Comptes de campagne: le cas étonnant de Jacques Cheminade en 1995

Bertrand Buisson, collaborateur de Jacques Cheminade, apporte des précisions sur le rejet du compte de campagne du candidat à la présidentielle de 1995, et son épilogue en 2013.


Dans une tribune publiée le 12 juillet sur ce site, le juriste Arnaud Dilloard évoque le rejet du compte de campagne de Jacques Cheminade en 1995. Hélas, il ressort manifestement de son analyse que plusieurs éléments de l'affaire lui sont inconnus, ce qui a pour conséquence de mettre injustement en cause M. Cheminade. Pourtant, Mediapart a déjà par le passé (notamment ici et ), comme ses confrères des Inrocks ou du JDD, montré l'injustice dont a été victime M. Cheminade de la part du Conseil constitutionnel de Roland Dumas, tout comme s'en sont confessés deux anciens juges de l'époque, MM. Jacques Robert et Maurice Faure.

Les faits :

Le Conseil constitutionnel de 1995 a requalifié en dons 21 prêts de particuliers consentis à la campagne de M. Cheminade, prétextant que l'absence de taux d'intérêt dénotait une intention donatrice. Ce faisant, le Conseil a ignoré le Code civil en ses articles 1902 et 1905, qui définissent le prêt par l'engagement de rembourser, avec ou sans taux d'intérêt. D'ailleurs, la Commission nationale des comptes de campagne et des financements politiques (CNCCFP, seule autorité compétente en la matière) elle-même recommande l'application d'un taux nul pour les prêts politiques afin d'éviter l'enrichissement des prêteurs sur le dos du contribuable.

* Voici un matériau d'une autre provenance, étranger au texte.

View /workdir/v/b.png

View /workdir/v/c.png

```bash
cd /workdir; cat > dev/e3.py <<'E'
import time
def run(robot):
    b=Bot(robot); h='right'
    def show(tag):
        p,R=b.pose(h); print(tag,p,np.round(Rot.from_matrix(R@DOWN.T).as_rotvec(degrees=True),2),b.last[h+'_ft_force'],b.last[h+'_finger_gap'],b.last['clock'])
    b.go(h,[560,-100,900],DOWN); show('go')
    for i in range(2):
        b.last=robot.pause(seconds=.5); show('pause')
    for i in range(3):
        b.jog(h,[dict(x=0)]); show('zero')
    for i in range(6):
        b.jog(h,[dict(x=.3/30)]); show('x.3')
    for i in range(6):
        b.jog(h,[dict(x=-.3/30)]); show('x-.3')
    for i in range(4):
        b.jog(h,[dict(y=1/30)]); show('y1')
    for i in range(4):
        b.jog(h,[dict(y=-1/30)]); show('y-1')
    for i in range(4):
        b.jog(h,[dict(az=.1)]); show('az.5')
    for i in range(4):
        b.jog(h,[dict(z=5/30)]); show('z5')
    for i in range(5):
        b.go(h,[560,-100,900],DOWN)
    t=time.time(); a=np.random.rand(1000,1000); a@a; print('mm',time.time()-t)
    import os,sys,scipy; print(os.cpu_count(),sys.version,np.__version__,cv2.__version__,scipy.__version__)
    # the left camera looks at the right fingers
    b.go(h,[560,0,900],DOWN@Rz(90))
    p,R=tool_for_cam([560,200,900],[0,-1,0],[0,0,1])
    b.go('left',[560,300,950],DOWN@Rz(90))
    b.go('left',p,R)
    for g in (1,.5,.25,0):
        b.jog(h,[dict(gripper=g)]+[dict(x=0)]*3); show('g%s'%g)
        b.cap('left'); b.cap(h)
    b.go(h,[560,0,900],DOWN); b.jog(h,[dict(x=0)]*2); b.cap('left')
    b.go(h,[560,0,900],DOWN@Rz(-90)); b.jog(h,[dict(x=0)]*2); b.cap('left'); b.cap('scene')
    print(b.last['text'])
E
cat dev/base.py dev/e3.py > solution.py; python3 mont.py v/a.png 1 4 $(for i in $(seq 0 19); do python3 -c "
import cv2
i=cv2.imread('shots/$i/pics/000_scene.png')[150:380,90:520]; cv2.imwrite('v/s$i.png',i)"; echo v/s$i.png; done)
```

Contrairement à ce qu'écrit M. Dilloard, qui d'ailleurs ne mentionne qu'un seul prêt, rien n'interdisait d'abonder les comptes postérieurement à la date à laquelle l'élection est acquise, c'est-à-dire le 7 mai 1995, du moment que les contrats avaient été conclus antérieurement à cette date. A sa décharge, il faut avouer que le Conseil constitutionnel n'avait pas demandé ses contrats à M. Cheminade alors qu'ils existaient (et existent toujours).

Mais l'essentiel reste cette insinuation étonnante de M. Dilloard qui explique que si Jacques Cheminade a fait abonder son compte de campagne après le 7 mai, c'était « dans le seul but, on peut s'en douter, d'obtenir le remboursement indu » ! Cette affirmation n'a en effet aucun sens dans la mesure où un compte de campagne doit être présenté à l'équilibre, ce qui était le cas de celui de M. Cheminade, et que donc toute recette finance obligatoirement des dépenses ; dépenses qui après contrôle n'avaient d'ailleurs pas été contestées par les rapporteurs du Conseil.

Ce « on peut s'en douter » est donc tout aussi infamant qu'absurde, puisque le jugement de M. Dilloard est à la fois péremptoire et logiquement absurde.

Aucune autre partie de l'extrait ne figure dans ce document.